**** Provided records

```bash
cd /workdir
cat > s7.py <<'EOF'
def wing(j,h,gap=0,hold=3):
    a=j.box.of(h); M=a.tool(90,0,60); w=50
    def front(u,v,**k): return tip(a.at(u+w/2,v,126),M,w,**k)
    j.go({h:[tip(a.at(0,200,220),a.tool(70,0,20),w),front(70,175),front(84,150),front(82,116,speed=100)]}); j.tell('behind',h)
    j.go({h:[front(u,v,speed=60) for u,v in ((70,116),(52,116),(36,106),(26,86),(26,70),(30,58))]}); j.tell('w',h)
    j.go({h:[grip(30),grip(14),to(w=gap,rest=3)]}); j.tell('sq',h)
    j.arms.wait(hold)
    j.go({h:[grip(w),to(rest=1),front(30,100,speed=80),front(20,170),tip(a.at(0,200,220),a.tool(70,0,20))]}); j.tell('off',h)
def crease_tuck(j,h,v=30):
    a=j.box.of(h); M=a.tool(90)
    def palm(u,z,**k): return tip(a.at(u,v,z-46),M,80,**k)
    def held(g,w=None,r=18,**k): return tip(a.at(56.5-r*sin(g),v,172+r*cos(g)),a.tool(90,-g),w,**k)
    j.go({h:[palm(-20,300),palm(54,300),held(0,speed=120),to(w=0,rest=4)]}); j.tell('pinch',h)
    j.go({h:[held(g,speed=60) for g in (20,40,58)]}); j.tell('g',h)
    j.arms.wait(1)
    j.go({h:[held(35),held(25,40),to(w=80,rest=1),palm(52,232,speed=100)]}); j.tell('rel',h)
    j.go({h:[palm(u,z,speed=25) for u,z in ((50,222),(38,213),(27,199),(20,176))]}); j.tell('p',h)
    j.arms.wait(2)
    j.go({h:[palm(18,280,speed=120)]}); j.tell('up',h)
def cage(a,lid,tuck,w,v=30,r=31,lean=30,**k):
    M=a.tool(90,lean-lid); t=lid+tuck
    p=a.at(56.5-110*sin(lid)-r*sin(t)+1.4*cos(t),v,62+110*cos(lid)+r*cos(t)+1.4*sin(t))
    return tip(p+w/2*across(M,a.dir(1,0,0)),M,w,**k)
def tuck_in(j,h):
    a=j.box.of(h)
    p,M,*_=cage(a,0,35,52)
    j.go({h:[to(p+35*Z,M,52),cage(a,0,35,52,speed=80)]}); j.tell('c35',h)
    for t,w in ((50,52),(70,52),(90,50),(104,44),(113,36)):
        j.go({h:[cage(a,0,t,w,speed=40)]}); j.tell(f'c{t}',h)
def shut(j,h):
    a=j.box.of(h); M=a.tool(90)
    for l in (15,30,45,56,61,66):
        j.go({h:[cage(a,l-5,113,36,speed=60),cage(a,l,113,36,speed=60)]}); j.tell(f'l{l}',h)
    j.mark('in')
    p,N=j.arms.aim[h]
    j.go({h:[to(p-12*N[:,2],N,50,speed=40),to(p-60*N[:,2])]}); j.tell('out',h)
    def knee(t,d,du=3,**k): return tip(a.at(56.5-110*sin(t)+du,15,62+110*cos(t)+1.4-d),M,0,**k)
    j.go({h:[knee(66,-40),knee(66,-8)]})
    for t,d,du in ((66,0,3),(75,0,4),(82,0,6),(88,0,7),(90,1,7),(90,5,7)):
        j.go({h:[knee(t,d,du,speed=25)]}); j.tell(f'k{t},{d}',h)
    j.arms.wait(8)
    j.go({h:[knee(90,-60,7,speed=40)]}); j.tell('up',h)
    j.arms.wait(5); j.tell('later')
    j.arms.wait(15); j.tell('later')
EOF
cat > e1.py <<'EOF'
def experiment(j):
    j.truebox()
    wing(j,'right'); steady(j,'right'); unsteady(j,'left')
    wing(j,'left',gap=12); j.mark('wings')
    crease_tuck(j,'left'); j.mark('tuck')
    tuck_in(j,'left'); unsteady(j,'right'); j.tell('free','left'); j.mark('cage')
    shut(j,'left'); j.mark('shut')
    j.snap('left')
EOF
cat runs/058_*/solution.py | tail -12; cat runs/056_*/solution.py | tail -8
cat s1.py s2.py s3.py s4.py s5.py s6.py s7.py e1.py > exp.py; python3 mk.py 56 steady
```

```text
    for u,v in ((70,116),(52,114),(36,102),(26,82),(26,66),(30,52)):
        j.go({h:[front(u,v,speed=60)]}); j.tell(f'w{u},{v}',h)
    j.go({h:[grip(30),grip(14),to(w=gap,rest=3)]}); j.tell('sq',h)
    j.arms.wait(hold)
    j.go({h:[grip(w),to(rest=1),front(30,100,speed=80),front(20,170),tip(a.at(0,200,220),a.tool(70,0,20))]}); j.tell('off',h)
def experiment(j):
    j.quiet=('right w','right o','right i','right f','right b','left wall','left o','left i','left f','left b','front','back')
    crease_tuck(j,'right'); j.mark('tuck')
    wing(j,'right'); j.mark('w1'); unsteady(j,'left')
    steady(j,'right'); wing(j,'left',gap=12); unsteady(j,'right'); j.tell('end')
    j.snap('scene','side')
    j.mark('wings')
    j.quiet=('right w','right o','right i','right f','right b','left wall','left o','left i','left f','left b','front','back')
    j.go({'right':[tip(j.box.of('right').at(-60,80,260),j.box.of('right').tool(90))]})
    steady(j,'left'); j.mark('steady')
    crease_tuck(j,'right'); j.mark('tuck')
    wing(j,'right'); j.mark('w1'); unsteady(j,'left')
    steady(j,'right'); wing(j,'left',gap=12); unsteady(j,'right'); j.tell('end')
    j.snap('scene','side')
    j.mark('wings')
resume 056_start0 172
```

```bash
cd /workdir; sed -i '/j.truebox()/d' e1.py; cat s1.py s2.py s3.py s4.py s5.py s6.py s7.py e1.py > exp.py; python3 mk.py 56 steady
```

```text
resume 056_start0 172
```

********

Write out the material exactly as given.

```bash
cd /workdir
cat > s7.py <<'EOF'
def wing(j,h,gap=0,hold=3):
    a=j.box.of(h); M=a.tool(90,0,60); w=50
    def front(u,v,**k): return tip(a.at(u+w/2,v,126),M,w,**k)
    j.go({h:[tip(a.at(0,200,220),a.tool(70,0,20),w),front(70,175),front(84,150),front(82,116,speed=100)]}); j.tell('behind',h)
    j.go({h:[front(u,v,speed=60) for u,v in ((70,116),(52,116),(36,106),(26,86),(26,70),(30,58))]}); j.tell('w',h)
    j.go({h:[grip(30),grip(14),to(w=gap,rest=3)]}); j.tell('sq',h)
    j.arms.wait(hold)
    j.go({h:[grip(w),to(rest=1),front(30,100,speed=80),front(20,170),tip(a.at(0,200,220),a.tool(70,0,20))]}); j.tell('off',h)
def crease_tuck(j,h,v=30):
    a=j.box.of(h); M=a.tool(90)
    def palm(u,z,**k): return tip(a.at(u,v,z-46),M,80,**k)
    def held(g,w=None,r=18,**k): return tip(a.at(56.5-r*sin(g),v,172+r*cos(g)),a.tool(90,-g),w,**k)
    j.go({h:[palm(-20,300),palm(54,300),held(0,speed=120),to(w=0,rest=4)]}); j.tell('pinch',h)
    j.go({h:[held(g,speed=60) for g in (20,40,58)]}); j.tell('g',h)
    j.arms.wait(1)
    j.go({h:[held(35),held(25,40),to(w=80,rest=1),palm(52,232,speed=100)]}); j.tell('rel',h)
    j.go({h:[palm(u,z,speed=25) for u,z in ((50,222),(38,213),(27,199),(20,176))]}); j.tell('p',h)
    j.arms.wait(2)
    j.go({h:[palm(18,280,speed=120)]}); j.tell('up',h)
def cage(a,lid,tuck,w,v=30,r=31,lean=30,**k):
    M=a.tool(90,lean-lid); t=lid+tuck
    p=a.at(56.5-110*sin(lid)-r*sin(t)+1.4*cos(t),v,62+110*cos(lid)+r*cos(t)+1.4*sin(t))
    return tip(p+w/2*across(M,a.dir(1,0,0)),M,w,**k)
def tuck_in(j,h):
    a=j.box.of(h)
    p,M,*_=cage(a,0,35,52)
    j.go({h:[to(p+35*Z,M,52),cage(a,0,35,52,speed=80)]}); j.tell('c35',h)
    for t,w in ((50,52),(70,52),(90,50),(104,44),(113,36)):
        j.go({h:[cage(a,0,t,w,speed=40)]}); j.tell(f'c{t}',h)
def shut(j,h):
    a=j.box.of(h); M=a.tool(90)
    for l in (15,30,45,56,61,66):
        j.go({h:[cage(a,l-5,113,36,speed=60),cage(a,l,113,36,speed=60)]}); j.tell(f'l{l}',h)
    j.mark('in')
    p,N=j.arms.aim[h]
    j.go({h:[to(p-12*N[:,2],N,50,speed=40),to(p-60*N[:,2])]}); j.tell('out',h)
    def knee(t,d,du=3,**k): return tip(a.at(56.5-110*sin(t)+du,15,62+110*cos(t)+1.4-d),M,0,**k)
    j.go({h:[knee(66,-40),knee(66,-8)]})
    for t,d,du in ((66,0,3),(75,0,4),(82,0,6),(88,0,7),(90,1,7),(90,5,7)):
        j.go({h:[knee(t,d,du,speed=25)]}); j.tell(f'k{t},{d}',h)
    j.arms.wait(8)
    j.go({h:[knee(90,-60,7,speed=40)]}); j.tell('up',h)
    j.arms.wait(5); j.tell('later')
    j.arms.wait(15); j.tell('later')
EOF
cat > e1.py <<'EOF'
def experiment(j):
    j.truebox()
    wing(j,'right'); steady(j,'right'); unsteady(j,'left')
    wing(j,'left',gap=12); j.mark('wings')
    crease_tuck(j,'left'); j.mark('tuck')
    tuck_in(j,'left'); unsteady(j,'right'); j.tell('free','left'); j.mark('cage')
    shut(j,'left'); j.mark('shut')
    j.snap('left')
EOF
cat runs/058_*/solution.py | tail -12; cat runs/056_*/solution.py | tail -8
cat s1.py s2.py s3.py s4.py s5.py s6.py s7.py e1.py > exp.py; python3 mk.py 56 steady
```

```text
    for u,v in ((70,116),(52,114),(36,102),(26,82),(26,66),(30,52)):
        j.go({h:[front(u,v,speed=60)]}); j.tell(f'w{u},{v}',h)
    j.go({h:[grip(30),grip(14),to(w=gap,rest=3)]}); j.tell('sq',h)
    j.arms.wait(hold)
    j.go({h:[grip(w),to(rest=1),front(30,100,speed=80),front(20,170),tip(a.at(0,200,220),a.tool(70,0,20))]}); j.tell('off',h)
def experiment(j):
    j.quiet=('right w','right o','right i','right f','right b','left wall','left o','left i','left f','left b','front','back')
    crease_tuck(j,'right'); j.mark('tuck')
    wing(j,'right'); j.mark('w1'); unsteady(j,'left')
    steady(j,'right'); wing(j,'left',gap=12); unsteady(j,'right'); j.tell('end')
    j.snap('scene','side')
    j.mark('wings')
    j.quiet=('right w','right o','right i','right f','right b','left wall','left o','left i','left f','left b','front','back')
    j.go({'right':[tip(j.box.of('right').at(-60,80,260),j.box.of('right').tool(90))]})
    steady(j,'left'); j.mark('steady')
    crease_tuck(j,'right'); j.mark('tuck')
    wing(j,'right'); j.mark('w1'); unsteady(j,'left')
    steady(j,'right'); wing(j,'left',gap=12); unsteady(j,'right'); j.tell('end')
    j.snap('scene','side')
    j.mark('wings')
resume 056_start0 172
```

```bash
cd /workdir; sed -i '/j.truebox()/d' e1.py; cat s1.py s2.py s3.py s4.py s5.py s6.py s7.py e1.py > exp.py; python3 mk.py 56 steady
```

```text
resume 056_start0 172
```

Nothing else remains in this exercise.